Rudolf Bultmann, probably Barth's only rival in influence, also interpreted scripture in light of its perceived subject matter and also believed that authentic interpretation was impossible apart from direct theological engagement with the witness of the Bible. In this way, Bultmann, too, returned to an earlier mode of interpretation in which biblical exegesis was believed to have ‘something to say to the present’ (Bultmann 1951–5: ii. 251).

In particular, Bultmann's reading of scripture in light of its subject matter resembled Luther's, in the sense that both interpreters moved to criticize portions of scripture as theologically deficient in light of their understanding of scripture's subject matter (Sachkritik). As Barth warned, ‘Those who throw stones at Bultmann should be careful lest they accidentally hit Luther, who is also hovering somewhere in the background’ (Barth 1962: 123). For Bultmann, as for Luther, there was a deeply unified interpretation in which exegesis and theological reflection were brought into a synthetic relationship. On the basis of his exegesis of certain parts of the Bible (notably Paul and John)—and with considerable help from the early Heidegger—Bultmann developed a theological criterion (authentic believing self-understanding) with which he then returned to perform the exegetical task. If in reality Heidegger's existentialism provided the essential link between Bultmann's exegesis and his theology, in theory at least, Bultmann's highly sophisticated theology was exegetically shaped, even as his exegesis received its direction from his theological reflection.
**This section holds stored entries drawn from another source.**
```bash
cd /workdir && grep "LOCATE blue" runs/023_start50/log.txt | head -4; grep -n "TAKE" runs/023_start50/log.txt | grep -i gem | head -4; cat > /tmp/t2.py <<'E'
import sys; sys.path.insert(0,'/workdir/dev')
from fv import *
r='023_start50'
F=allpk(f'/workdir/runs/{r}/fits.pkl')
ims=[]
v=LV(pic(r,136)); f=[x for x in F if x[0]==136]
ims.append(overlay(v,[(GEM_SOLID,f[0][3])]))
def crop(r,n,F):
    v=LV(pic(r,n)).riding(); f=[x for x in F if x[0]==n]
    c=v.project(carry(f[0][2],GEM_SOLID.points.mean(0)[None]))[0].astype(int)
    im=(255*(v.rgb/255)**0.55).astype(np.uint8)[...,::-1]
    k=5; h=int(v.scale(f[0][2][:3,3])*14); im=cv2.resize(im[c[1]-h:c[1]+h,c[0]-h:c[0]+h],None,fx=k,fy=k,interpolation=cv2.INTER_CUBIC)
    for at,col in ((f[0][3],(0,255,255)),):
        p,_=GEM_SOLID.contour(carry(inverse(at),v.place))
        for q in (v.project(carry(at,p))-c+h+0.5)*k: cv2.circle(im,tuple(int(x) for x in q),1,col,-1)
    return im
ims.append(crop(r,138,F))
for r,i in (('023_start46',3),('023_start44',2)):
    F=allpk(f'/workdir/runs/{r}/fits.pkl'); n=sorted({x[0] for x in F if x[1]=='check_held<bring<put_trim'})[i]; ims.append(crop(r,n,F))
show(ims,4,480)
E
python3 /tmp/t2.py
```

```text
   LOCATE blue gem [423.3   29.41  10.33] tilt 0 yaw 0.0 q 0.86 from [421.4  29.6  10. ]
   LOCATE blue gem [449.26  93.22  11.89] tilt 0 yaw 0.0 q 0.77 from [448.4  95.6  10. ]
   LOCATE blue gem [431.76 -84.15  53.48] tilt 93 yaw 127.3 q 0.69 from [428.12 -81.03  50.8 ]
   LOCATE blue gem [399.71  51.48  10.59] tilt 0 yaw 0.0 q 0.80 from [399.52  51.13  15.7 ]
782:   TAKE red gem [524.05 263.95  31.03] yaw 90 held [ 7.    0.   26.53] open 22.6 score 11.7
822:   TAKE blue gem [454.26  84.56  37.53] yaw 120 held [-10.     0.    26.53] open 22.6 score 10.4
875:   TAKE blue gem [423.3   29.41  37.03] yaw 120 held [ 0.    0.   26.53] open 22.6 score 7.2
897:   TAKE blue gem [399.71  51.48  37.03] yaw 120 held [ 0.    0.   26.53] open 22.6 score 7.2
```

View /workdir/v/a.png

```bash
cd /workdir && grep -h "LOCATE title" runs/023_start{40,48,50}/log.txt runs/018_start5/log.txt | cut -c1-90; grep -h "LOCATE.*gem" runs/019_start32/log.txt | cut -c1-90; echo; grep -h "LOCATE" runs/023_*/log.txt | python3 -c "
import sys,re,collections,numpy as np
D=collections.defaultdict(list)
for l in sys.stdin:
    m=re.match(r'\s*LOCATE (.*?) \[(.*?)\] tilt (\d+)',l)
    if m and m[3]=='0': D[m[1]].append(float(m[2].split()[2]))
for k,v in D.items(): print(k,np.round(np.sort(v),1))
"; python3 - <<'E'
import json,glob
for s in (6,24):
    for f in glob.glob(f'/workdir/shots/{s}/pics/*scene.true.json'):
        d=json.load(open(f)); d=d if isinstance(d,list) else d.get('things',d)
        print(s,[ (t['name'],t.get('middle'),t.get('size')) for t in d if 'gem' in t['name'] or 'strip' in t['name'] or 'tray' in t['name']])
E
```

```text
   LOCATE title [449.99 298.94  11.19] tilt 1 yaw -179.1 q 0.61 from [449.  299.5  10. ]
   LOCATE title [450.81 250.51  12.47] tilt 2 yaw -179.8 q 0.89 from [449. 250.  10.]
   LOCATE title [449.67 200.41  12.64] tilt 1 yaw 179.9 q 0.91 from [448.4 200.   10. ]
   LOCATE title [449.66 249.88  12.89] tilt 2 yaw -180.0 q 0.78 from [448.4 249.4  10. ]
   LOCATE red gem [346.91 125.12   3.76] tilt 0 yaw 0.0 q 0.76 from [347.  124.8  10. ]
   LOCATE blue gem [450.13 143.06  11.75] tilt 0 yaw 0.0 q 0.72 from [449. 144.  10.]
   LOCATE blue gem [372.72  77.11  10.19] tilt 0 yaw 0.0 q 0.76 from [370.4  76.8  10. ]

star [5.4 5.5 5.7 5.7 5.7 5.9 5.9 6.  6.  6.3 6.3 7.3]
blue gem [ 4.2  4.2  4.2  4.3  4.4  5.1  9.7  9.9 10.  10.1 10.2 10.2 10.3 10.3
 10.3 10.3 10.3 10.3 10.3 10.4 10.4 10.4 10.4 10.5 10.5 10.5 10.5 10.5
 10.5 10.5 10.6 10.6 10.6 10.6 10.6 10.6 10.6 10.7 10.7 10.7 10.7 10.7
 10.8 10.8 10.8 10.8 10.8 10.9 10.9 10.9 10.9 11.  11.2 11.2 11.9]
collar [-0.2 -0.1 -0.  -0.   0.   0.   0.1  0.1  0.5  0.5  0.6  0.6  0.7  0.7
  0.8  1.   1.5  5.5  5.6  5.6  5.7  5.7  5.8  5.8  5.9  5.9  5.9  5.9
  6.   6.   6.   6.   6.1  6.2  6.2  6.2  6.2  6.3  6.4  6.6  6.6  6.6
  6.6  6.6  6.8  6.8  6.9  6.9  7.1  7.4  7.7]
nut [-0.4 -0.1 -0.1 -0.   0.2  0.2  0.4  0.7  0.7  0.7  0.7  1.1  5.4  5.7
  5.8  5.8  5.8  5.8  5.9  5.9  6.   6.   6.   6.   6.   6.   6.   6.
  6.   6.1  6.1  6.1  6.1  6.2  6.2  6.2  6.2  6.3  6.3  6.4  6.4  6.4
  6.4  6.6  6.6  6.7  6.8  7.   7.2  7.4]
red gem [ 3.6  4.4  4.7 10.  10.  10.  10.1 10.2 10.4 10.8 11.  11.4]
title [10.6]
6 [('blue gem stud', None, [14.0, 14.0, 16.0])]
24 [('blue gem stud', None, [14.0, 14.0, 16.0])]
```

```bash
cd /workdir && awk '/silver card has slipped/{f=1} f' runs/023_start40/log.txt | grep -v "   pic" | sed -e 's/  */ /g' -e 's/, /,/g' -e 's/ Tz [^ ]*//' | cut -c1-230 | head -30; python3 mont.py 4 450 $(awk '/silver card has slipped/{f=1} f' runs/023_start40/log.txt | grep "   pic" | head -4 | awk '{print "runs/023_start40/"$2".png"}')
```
(In this respect there is a strong, though rarely recognized, family resemblance between Bultmann's theology and the theologies of many feminist and liberationist theologians today who likewise discover within the Bible an anthropologically oriented theological criterion—whether a principle such as justice or freedom, or the divinely given dignity of marginalized groups—and then employ this criterion in critically interrogating the biblical texts. The work of Elisabeth Schüssler Fiorenza (1983) is a particularly clear example of this method: a theologically grounded critical hermeneutics that thoroughly engages the historical exegetical task.)

Yet, the conceptualization of the interface between exegesis and theology in Bultmann's interpretative vision was substantively different from Karl Barth's. Where Barth challenged the primacy of historical critical investigation, Bultmann could write that ‘the one presupposition that cannot be dismissed is the historical method of interrogating the text. Indeed, exegesis as the interpretation of historical texts is a part of the science of history’ (Bultmann 1960  a: 291). And though he could agree with Barth against Troeltsch that Christian faith is not a phenomenon of the history of religion, Bultmann could also characterize his Theology of the New Testament as one which stood within the history-of-religions tradition of investigation (Bultmann 1951–5: ii. 250).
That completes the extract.